I am entirely self-taught. I was recruited for moulage crew as an assistant in Missouri Hope (one of the CHSE exercises below) in 2013. I dithered around a lot, and the next year I was recruited as the moulage coordinator for Missouri Hope. With absolutely no real training, I studied injury pictures and makeup and that DVD from Simulaids where they practice all the techniques on a straight-faced student.

This gig is a big one — a major humanitarian service training program in Florida. You can learn a little about Atlantic Hope and the Consortium for Humanitarian Service and Education (CHSE) here.  I will spend three days sleeping on the floor, eating beans and rice and bad coffee, and modeling burns for free (but I love it!) I will be trying to report from the field Wednesday-Monday.

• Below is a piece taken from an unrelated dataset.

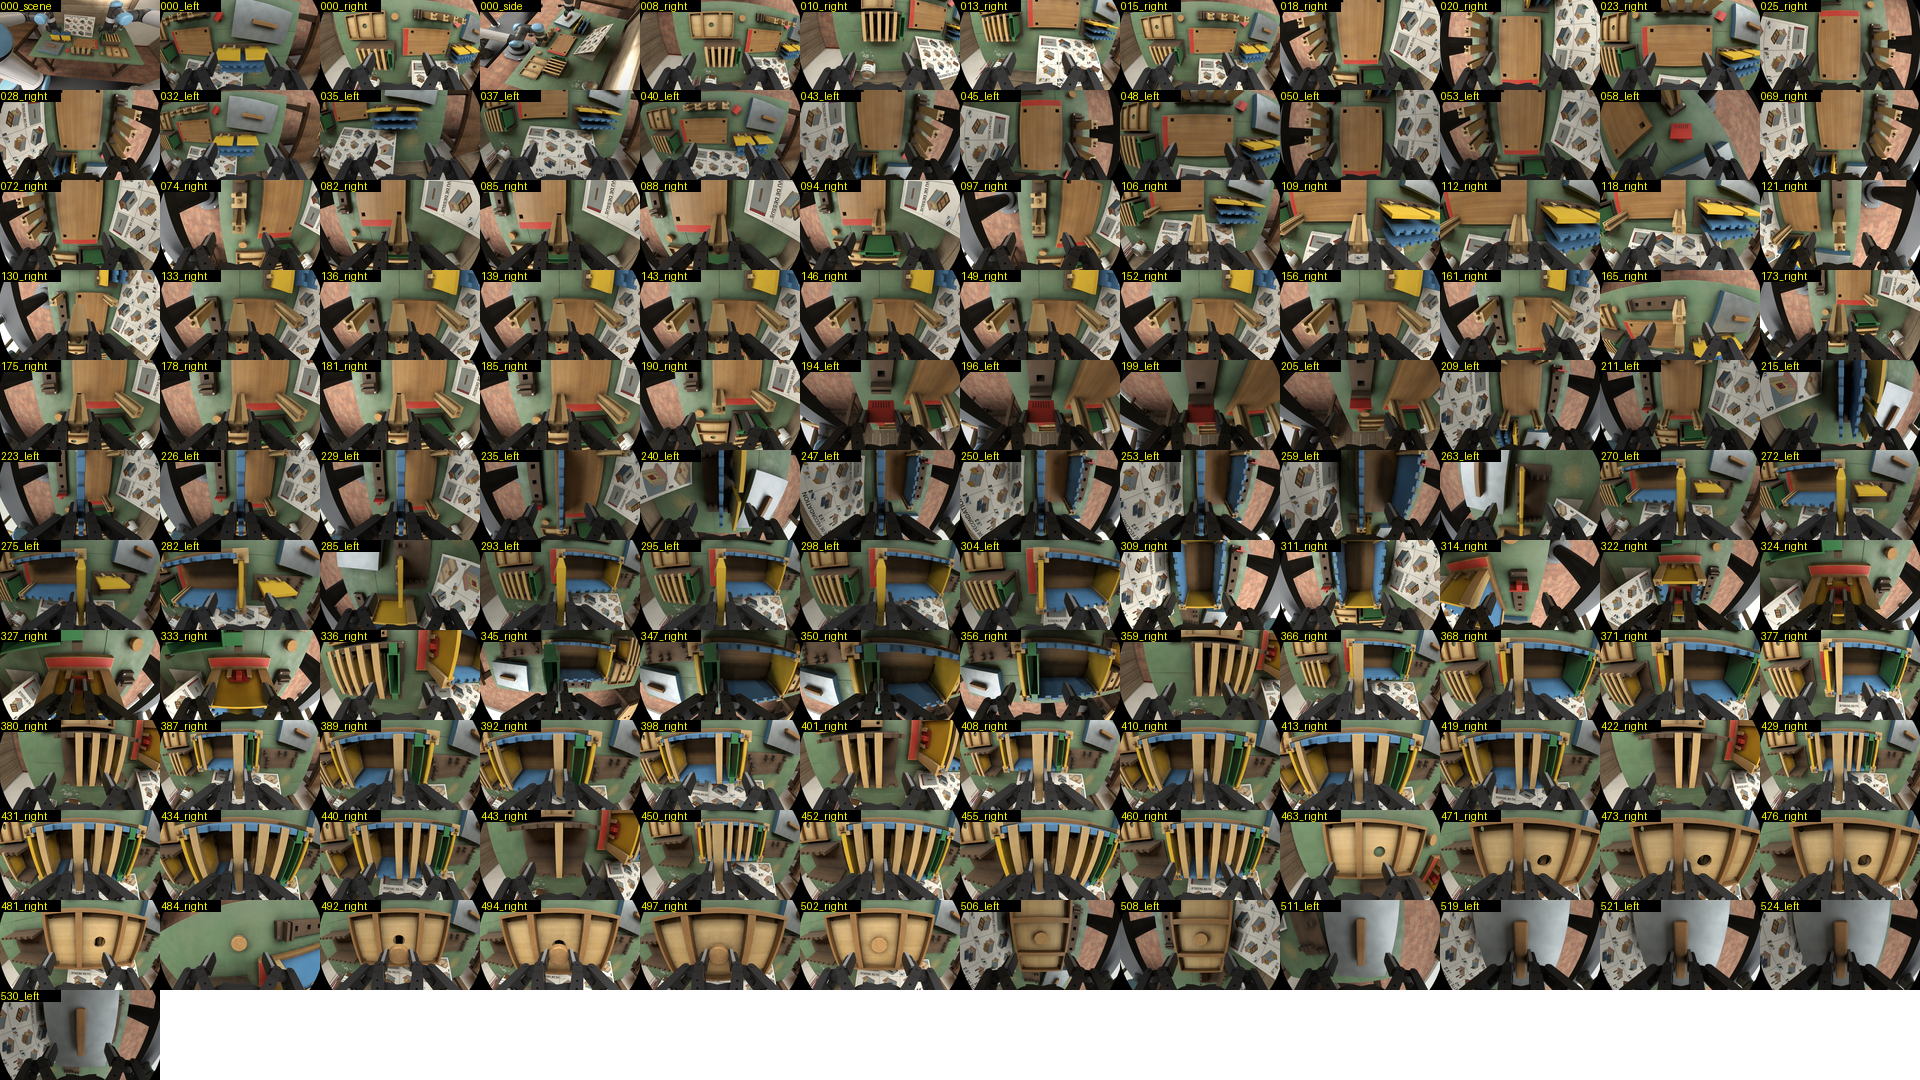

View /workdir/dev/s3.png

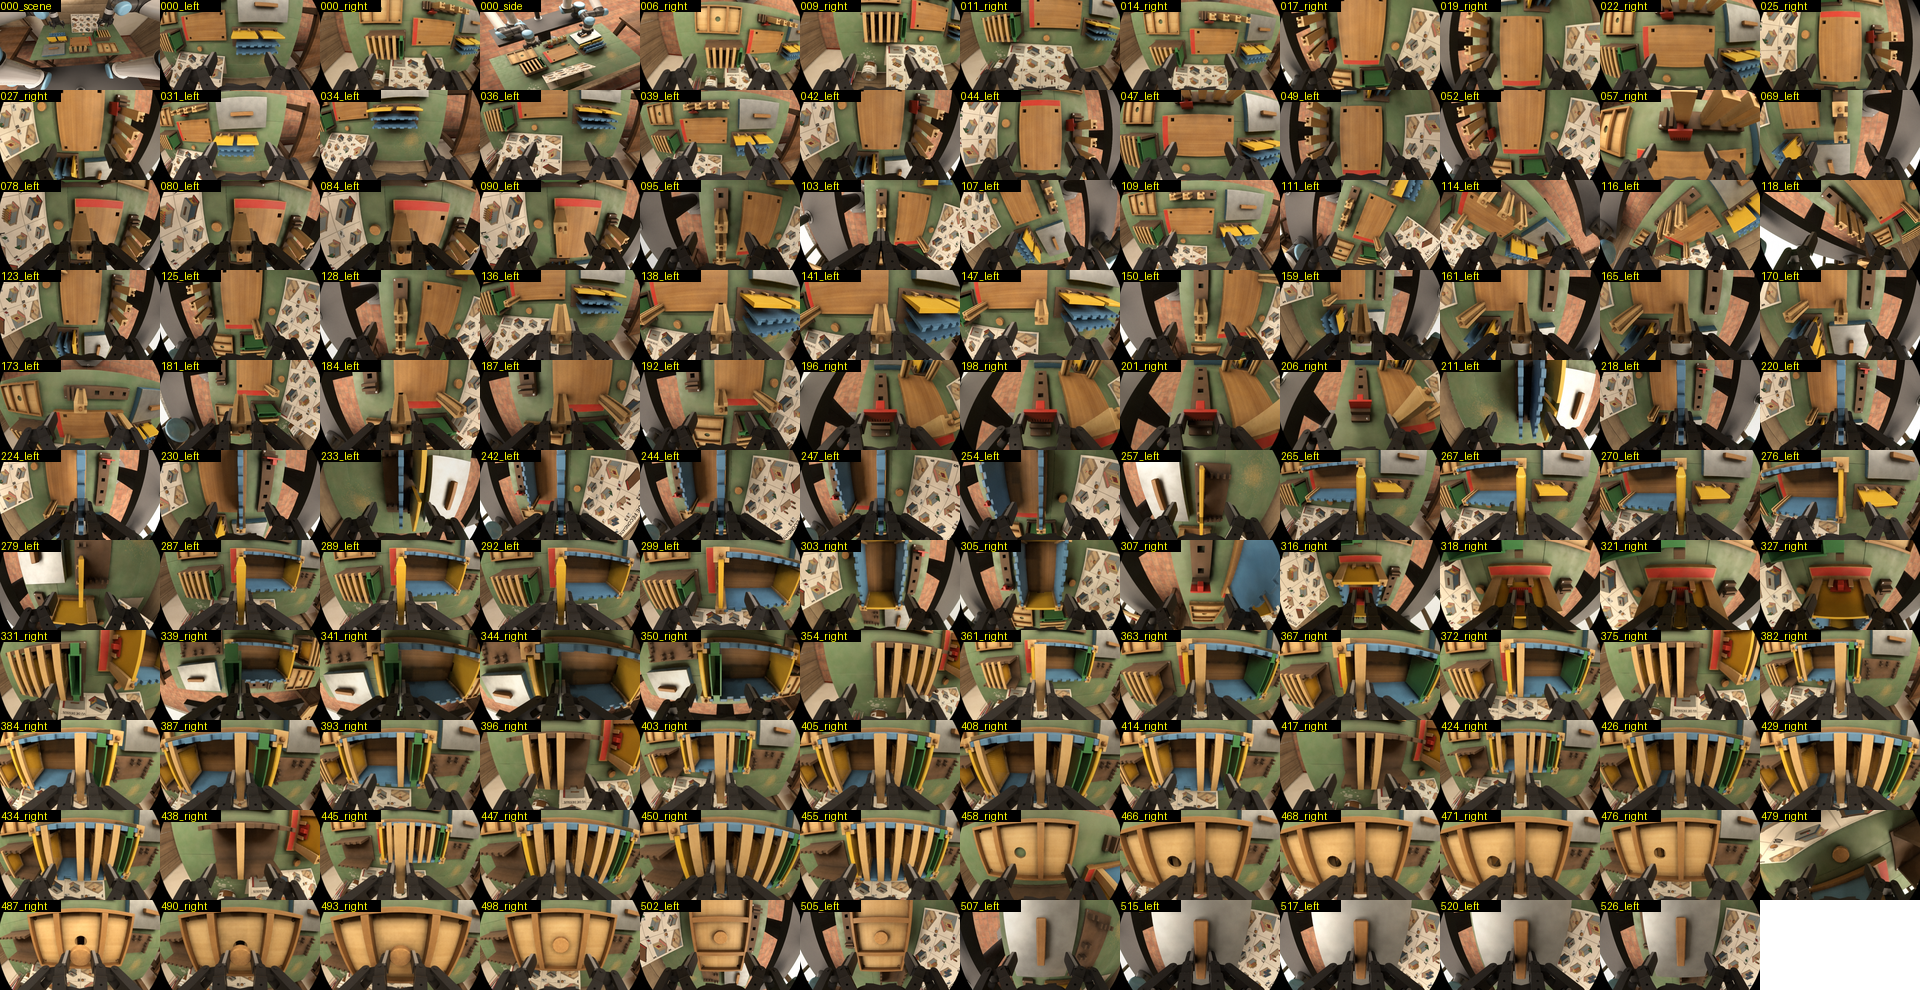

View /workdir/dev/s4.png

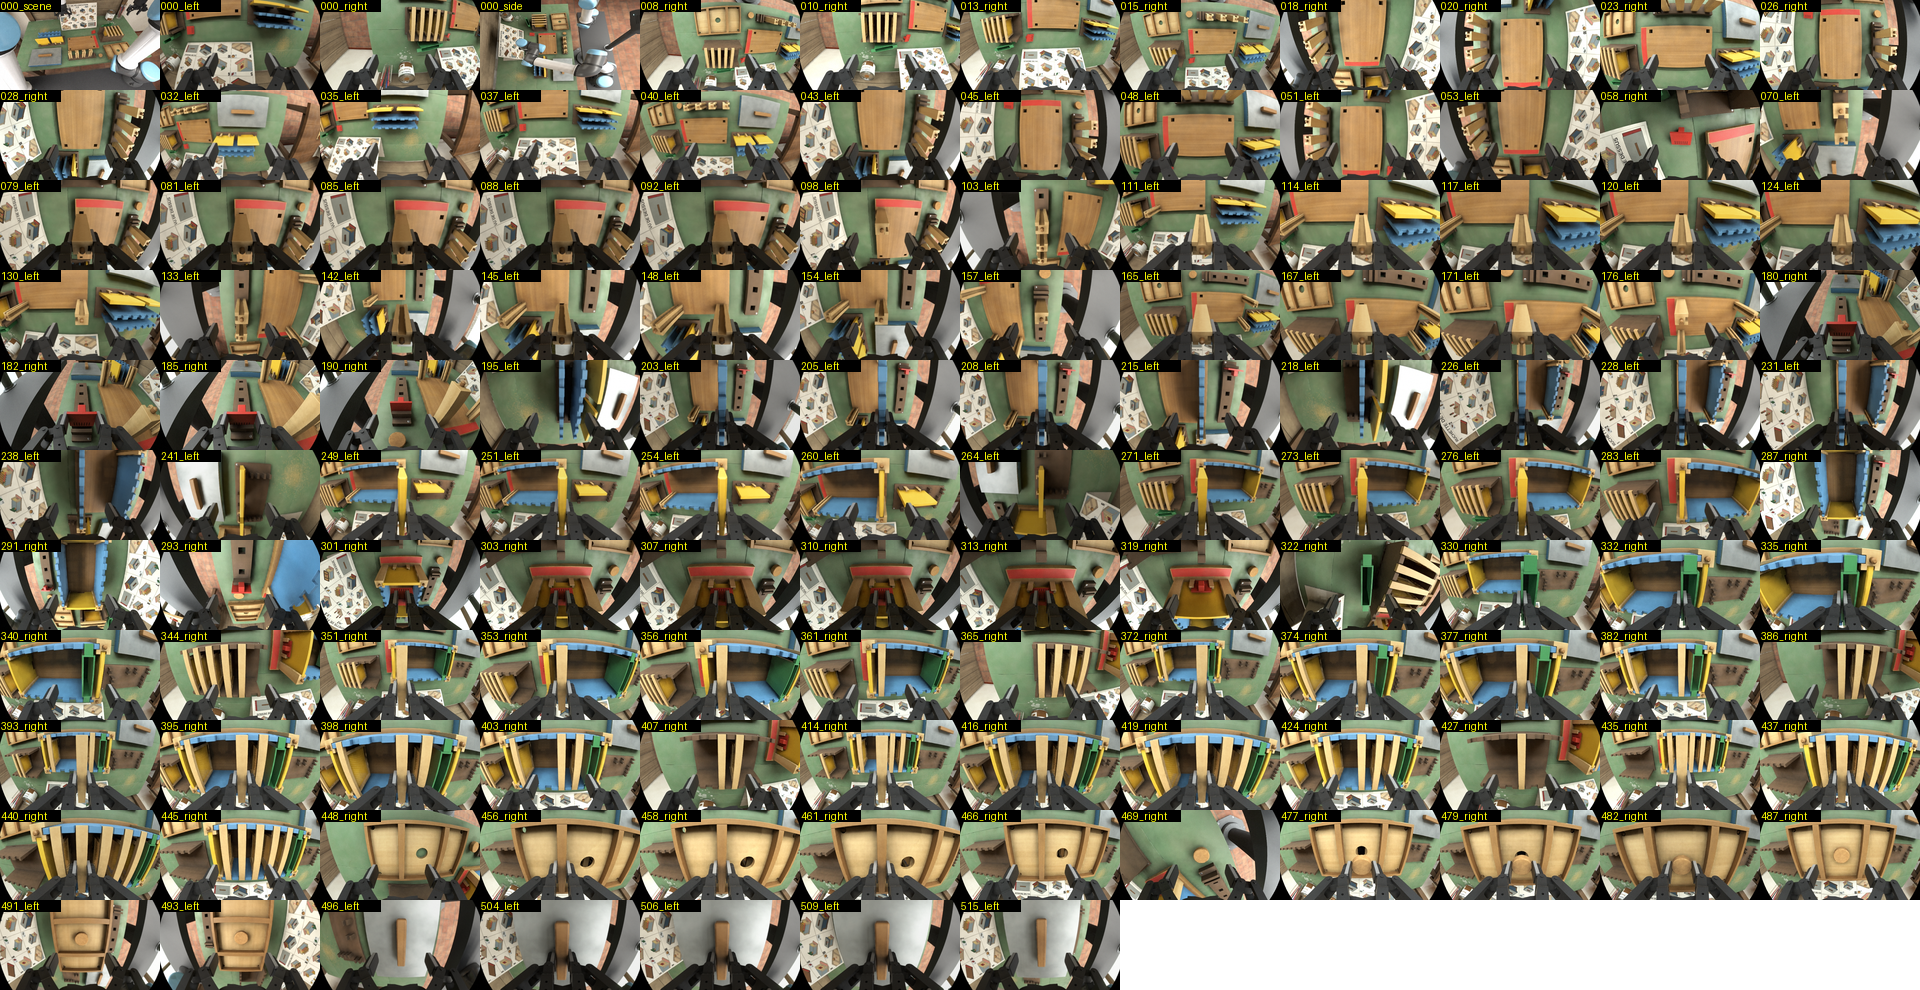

Here’s an example of my work from last year’s Atlantic Hope:

Building up a burn. 
Finished product. Beneath the skin, we’re all pinkish. This is not meant to be a profound statement.
I’m a perfectionist. If I had to do this again, I would not put the black at the outside, because it doesn’t look like soot, but third-degree burn (which it isn’t if it’s at the outer edge. I would slather it in thick gelatin around the edges and over the pink parts to give it a more three-dimensional look and maybe build up some blisters with gelatin. 
I’ll be honest — I think I keep getting gigs because nobody’s found anyone else locally who claims to do moulage. I think I have about six gigs a year. Let’s see: Missouri Hope, New York Hope, Atlantic Hope, CERT training in the spring, the prison simulation and night training for the Emergency and Disaster Management students, and the high school docudrama. I guess that’s seven. I sometimes also do moulage for the Emergency Medical Responder testing, nurses’ training, and the active shooter training on campus.
It’s a lot of fun and I feel appreciated when I do this. I lead a crew of about 4-6 people (including my husband), I create better and better works through learning and studying moulage, and my time goes toward the greater good. It’s a largely anonymous job — you’ll never see pictures of me in any of the CHSE promotionals, and I’m subsumed as a member of the “moulage crew”. But when people compliment the moulage, I know that I’ve contributed my skills in moulage and teaching to the rest of the crew.